Lieu : Salle des thèses du bâtiment Boucherle, Domaine de la merci 38700 LA TRONCHE
Composition du jury :
- CORNET Muriel, Professeure des Universités - Praticienne Hospitalière (Université Grenoble Alpes), Directrice de thèse
- ALDEBERT Delphine, Professeure des Universités (Université Grenoble Alpes), Co-directrice de thèse
- BELLANGER-CLERGET Anne-Pauline, Maitresse de Conférences - Praticienne Hospitalière (Université Marie et Louis Pasteur), Rapportrice
- BRUEL Christophe, Professeur des Universités (Université Claude Bernard Lyon 1), Rapporteur
- SAINT-POL Agnès, Scientist (SupBiotech), Examinatrice
- LE PAPE Patrice, Professeur des universités (Nantes université), Examinateur
Résumé en français :
Dans les secteurs de l'agriculture, de l'horticulture et de la viticulture, les champignons phytopathogènes ont un impact significatif sur les rendements. Afin de minimiser les dégâts causés par les maladies fongiques des plantes, le recours aux fongicides ne cesse de croître. Cependant, les agents phytopathogènes ont développé des résistances aux principales classes de fongicides (Fisher et al., 2018 ; Hawkins, 2024 ; Islam et al., 2024 ; Yin et al., 2023). Ces résistances menacent non seulement la sécurité alimentaire, mais aussi la santé humaine, notamment parce que certains genres de champignons peuvent infecter l'homme de manière opportuniste et développer une résistance aux antifongiques dans l'environnement par le biais d'une résistance croisée entre les fongicides agricoles et les antifongiques à usage humain (ATF) (Fraaije et al., 2020 ; Jeanvoine et al., 2017 ; Rivelli Zea & Toyotome, 2022 ; Rocchi et al., 2014 ; Snelders et al., 2012). Notamment Aspergillus fumigatus, largement présent dans l’environnement et agent causal de l’aspergillose pulmonaire, est la troisième cause d’infection fongique invasive en France (Bretagne et al., 2022). Les molécules d'ATF azolés sont chimiquement très similaires dans les applications cliniques et agricoles ; par conséquent, l'utilisation massive de fongicides dans l'environnement est l'une des voies par lesquelles A. fumigatus acquiert une résistance (Fraaije et al., 2020 ; Jeanvoine et al., 2017 ; Rivelli Zea & Toyotome, 2022 ; Rocchi et al., 2014 ; Snelders et al., 2012).

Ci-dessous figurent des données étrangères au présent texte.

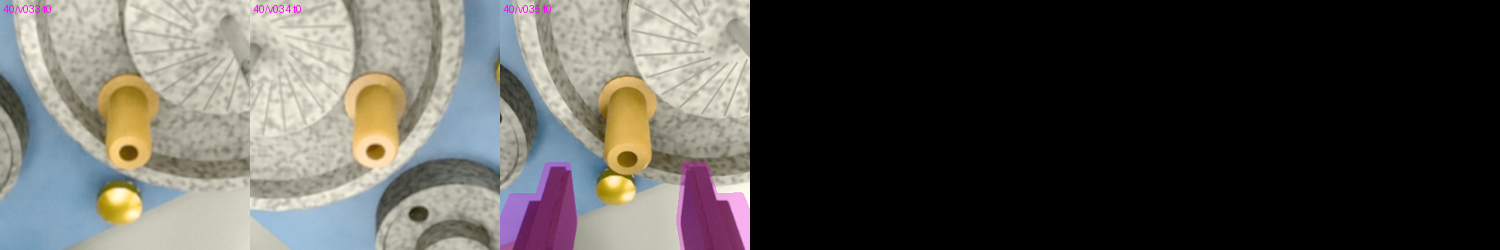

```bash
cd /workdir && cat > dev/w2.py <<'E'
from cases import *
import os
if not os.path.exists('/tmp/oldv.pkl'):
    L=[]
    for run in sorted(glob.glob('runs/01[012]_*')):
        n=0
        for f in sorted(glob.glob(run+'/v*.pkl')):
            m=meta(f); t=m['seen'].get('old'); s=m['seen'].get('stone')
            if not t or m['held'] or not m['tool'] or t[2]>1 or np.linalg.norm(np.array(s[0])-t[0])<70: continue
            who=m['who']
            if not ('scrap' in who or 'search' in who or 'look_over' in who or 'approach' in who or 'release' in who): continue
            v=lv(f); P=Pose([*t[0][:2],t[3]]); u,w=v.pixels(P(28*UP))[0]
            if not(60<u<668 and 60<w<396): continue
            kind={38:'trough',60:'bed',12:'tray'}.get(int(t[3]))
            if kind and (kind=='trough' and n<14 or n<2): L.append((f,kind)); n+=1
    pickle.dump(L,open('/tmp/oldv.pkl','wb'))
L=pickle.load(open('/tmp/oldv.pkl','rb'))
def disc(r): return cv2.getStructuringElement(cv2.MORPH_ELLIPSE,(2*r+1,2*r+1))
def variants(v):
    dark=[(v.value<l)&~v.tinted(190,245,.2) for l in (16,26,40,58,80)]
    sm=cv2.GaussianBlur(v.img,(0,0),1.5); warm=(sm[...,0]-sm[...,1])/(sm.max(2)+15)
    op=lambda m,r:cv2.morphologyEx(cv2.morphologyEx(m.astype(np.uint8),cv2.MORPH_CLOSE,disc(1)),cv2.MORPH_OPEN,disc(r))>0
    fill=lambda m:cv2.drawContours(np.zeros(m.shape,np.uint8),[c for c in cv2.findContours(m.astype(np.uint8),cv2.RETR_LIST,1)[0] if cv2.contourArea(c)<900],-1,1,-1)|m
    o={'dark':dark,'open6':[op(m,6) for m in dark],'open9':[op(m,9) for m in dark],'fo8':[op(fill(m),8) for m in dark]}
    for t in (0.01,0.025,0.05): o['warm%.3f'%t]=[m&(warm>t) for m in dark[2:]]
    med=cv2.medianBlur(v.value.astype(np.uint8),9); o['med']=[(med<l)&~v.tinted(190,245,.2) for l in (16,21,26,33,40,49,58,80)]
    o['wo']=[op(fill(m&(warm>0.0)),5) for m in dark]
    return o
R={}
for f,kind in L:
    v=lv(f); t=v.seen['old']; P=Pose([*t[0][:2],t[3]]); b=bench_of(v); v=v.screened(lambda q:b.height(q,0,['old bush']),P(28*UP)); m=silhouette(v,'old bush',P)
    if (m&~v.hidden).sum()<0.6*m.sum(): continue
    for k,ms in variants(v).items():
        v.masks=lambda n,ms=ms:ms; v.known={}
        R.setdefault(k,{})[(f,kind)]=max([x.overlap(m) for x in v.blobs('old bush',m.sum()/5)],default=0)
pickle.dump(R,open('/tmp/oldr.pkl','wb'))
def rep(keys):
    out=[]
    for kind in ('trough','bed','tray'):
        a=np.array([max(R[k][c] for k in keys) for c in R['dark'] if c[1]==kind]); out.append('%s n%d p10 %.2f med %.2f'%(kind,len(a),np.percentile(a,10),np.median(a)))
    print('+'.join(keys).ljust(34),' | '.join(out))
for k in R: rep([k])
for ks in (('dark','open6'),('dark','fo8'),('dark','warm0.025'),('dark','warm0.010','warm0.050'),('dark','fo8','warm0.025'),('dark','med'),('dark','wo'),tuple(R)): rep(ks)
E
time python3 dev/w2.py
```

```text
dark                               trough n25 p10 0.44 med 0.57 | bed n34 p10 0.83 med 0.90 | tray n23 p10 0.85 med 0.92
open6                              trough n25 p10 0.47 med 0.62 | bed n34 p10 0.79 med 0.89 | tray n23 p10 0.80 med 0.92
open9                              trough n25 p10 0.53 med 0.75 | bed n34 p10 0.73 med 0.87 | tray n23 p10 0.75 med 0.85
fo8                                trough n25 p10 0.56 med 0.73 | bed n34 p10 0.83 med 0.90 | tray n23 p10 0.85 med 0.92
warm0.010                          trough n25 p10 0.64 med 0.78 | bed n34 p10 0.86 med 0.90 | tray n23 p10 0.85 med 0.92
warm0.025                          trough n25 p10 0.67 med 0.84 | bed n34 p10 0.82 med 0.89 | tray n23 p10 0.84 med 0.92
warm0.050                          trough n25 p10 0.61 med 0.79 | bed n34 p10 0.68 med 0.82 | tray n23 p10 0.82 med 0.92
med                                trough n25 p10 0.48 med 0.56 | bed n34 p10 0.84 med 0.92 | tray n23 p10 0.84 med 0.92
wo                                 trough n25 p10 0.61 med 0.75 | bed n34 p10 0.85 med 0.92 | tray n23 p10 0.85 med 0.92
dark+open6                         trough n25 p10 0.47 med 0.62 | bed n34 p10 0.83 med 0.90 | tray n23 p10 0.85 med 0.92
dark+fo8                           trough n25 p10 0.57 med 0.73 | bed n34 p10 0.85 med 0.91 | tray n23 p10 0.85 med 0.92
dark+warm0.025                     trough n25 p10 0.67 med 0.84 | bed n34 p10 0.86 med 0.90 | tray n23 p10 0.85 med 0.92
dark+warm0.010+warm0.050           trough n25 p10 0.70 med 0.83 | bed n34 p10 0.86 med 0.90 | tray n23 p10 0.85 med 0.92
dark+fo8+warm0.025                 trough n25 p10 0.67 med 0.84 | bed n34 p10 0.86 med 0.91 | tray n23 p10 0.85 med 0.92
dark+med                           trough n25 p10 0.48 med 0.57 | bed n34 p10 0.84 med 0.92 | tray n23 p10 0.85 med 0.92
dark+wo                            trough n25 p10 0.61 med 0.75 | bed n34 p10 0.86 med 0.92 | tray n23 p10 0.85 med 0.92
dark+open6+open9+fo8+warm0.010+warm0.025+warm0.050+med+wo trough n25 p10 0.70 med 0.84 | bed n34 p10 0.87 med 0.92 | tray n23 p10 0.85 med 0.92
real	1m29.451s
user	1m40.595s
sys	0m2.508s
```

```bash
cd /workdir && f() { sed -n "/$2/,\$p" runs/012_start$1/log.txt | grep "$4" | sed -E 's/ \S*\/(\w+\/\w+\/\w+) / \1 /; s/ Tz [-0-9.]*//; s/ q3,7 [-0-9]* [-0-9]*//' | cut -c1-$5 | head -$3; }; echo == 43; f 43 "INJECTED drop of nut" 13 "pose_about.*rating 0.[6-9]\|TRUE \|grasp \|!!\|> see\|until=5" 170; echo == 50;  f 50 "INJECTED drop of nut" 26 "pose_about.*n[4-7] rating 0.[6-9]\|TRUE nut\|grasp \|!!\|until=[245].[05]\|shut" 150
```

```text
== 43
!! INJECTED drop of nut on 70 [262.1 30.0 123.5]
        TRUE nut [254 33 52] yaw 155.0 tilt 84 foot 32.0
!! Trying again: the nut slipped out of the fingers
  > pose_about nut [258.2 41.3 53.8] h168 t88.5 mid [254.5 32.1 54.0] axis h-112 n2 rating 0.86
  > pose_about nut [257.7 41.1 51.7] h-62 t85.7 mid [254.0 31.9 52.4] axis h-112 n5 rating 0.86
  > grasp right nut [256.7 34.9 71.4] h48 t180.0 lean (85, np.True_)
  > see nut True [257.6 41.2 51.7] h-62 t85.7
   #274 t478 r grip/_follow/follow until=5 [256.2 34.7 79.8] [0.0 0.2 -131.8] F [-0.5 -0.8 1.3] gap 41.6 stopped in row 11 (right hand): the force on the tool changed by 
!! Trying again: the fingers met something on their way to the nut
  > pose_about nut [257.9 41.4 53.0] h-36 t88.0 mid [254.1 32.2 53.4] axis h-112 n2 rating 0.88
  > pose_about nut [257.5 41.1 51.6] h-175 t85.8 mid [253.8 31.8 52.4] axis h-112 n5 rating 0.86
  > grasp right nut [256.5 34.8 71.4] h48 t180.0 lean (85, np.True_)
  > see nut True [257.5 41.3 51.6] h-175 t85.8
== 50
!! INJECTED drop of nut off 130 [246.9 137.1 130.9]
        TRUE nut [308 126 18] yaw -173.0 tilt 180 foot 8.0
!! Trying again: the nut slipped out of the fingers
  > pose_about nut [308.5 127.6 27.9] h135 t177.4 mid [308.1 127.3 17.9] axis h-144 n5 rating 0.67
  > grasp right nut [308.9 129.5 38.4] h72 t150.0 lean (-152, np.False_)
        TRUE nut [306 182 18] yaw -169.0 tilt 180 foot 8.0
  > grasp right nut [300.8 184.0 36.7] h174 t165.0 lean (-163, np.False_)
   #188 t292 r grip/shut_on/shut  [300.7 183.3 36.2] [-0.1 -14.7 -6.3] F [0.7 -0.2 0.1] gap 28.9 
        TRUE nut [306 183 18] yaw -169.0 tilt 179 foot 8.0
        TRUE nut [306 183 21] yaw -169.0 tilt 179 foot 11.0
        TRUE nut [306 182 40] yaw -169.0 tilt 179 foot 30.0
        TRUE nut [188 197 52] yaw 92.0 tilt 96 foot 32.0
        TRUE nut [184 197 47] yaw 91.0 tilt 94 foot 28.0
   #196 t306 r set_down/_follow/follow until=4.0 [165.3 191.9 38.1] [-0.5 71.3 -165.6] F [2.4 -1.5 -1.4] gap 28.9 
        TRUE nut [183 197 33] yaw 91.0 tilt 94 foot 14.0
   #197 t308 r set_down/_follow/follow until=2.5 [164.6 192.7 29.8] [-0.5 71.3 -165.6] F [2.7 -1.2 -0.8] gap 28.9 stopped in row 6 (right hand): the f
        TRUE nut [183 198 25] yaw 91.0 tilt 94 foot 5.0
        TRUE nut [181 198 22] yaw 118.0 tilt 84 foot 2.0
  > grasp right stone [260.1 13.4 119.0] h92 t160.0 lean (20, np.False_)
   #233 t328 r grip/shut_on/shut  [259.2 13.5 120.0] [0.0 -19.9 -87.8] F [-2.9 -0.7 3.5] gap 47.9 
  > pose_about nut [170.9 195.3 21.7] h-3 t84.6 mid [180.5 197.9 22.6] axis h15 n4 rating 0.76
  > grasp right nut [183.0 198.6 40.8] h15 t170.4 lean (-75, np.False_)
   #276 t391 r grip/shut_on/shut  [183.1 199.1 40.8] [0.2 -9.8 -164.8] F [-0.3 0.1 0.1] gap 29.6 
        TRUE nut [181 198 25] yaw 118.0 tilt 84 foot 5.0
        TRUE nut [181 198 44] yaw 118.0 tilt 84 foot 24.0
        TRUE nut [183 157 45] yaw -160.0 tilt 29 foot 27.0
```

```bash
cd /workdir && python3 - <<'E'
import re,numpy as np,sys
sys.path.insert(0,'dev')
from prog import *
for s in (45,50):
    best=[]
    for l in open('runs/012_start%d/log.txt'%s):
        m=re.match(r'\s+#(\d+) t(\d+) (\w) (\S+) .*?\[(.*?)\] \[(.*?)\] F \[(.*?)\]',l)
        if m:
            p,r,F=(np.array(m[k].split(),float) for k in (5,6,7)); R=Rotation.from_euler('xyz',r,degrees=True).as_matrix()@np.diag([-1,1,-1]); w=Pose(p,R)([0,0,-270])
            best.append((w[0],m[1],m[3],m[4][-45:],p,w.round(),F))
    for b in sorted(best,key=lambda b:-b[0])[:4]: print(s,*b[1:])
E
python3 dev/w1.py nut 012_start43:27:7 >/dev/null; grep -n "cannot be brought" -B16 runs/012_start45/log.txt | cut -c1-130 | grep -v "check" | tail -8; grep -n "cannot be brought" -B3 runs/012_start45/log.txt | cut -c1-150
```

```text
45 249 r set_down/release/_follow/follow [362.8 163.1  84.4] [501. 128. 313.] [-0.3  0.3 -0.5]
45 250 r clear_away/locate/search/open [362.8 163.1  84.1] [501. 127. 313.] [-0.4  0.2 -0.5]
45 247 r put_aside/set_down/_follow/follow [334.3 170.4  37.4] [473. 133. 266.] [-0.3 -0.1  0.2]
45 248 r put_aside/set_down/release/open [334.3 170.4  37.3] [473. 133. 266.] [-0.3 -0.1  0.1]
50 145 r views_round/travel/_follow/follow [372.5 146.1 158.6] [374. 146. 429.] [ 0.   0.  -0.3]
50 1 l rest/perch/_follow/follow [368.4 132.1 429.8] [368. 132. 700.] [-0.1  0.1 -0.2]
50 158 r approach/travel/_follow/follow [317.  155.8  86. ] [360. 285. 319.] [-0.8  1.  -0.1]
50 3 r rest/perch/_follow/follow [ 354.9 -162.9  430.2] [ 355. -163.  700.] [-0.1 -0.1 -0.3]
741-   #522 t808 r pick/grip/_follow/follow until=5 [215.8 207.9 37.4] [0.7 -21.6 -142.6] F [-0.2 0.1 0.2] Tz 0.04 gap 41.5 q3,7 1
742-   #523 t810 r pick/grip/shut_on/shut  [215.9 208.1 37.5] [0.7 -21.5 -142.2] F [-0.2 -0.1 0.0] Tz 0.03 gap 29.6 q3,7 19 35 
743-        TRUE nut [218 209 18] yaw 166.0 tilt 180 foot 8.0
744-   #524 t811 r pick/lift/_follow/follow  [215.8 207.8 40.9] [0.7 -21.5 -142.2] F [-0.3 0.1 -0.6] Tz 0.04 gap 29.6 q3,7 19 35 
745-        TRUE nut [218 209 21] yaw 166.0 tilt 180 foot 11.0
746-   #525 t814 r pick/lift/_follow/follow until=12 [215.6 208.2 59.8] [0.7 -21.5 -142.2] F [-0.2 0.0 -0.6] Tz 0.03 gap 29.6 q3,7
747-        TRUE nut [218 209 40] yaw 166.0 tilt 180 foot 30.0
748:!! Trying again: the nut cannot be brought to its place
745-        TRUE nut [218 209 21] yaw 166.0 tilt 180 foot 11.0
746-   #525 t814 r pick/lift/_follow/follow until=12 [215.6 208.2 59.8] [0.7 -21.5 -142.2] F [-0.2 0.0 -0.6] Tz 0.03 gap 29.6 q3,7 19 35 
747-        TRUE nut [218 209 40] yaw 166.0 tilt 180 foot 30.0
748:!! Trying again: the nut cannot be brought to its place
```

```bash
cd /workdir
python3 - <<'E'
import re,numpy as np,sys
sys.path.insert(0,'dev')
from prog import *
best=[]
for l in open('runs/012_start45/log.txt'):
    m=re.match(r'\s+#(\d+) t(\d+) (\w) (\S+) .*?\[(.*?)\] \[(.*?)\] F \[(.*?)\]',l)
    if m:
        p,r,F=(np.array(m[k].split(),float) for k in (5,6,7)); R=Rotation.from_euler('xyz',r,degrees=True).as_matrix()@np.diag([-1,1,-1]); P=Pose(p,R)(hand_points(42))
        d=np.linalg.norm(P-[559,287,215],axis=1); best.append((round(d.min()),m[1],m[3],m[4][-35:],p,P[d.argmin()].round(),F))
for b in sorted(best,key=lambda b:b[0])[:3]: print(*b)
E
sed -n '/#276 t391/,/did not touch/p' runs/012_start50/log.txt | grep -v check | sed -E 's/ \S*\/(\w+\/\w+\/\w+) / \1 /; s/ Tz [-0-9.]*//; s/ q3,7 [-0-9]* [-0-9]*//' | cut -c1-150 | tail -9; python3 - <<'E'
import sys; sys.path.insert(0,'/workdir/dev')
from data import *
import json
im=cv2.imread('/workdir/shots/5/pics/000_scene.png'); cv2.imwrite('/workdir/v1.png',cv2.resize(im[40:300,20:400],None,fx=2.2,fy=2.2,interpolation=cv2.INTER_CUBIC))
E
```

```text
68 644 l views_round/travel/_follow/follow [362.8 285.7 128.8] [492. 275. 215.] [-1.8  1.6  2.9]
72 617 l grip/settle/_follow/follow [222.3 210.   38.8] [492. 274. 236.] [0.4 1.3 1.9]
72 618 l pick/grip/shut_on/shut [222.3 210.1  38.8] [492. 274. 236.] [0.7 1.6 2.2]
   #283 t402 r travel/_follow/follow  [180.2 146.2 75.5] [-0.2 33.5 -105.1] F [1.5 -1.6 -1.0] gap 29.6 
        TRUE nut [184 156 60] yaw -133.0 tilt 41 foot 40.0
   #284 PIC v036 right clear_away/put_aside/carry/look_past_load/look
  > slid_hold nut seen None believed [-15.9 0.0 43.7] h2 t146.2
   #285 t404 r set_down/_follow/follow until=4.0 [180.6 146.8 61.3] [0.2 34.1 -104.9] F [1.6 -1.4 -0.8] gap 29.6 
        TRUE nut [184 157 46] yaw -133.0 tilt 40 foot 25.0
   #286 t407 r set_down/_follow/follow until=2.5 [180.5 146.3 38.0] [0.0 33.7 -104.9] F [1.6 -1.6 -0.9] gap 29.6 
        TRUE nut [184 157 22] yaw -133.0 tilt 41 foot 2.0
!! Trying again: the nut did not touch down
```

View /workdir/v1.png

On a également constaté une augmentation du nombre de cas signalés d’aspergillose invasive causée par des espèces cryptiques d’Aspergillus spp. autres que fumigatus. Ces espèces peuvent être moins sensibles aux agents ATF que leurs homologues et constituent une menace croissante pour la santé publique (Gautier et al., 2016 ; Imbert et al., 2021). Leur répartition dans l'environnement et leur présence dans les champs agricoles n'ont pas encore été pleinement décrites.
La prévalence croissante de la résistance aux ATF chez les champignons pathogènes pour l'homme et/ou les plantes souligne la nécessité de disposer de méthodes rapides pour détecter cette résistance. Les techniques de diagnostic actuelles restent chronophages, ce qui rend nécessaire le recours à des approches plus rapides, capables de réduire la charge de travail du personnel de laboratoire et d'améliorer l'efficacité du diagnostic. Des études antérieures ont montré que la teneur en chitine de la paroi cellulaire fongique augmente chez les souches sensibles aux ATF exposées à des inhibiteurs de membrane ou de β-glucane, alors qu'elle reste stable chez les souches résistantes. En exploitant cette réponse compensatoire induite par le stress des ATF, l'équipe de recherche TrEE a mis au point un test de détection rapide de la résistance : SensiFONG (Wang et al., 2019).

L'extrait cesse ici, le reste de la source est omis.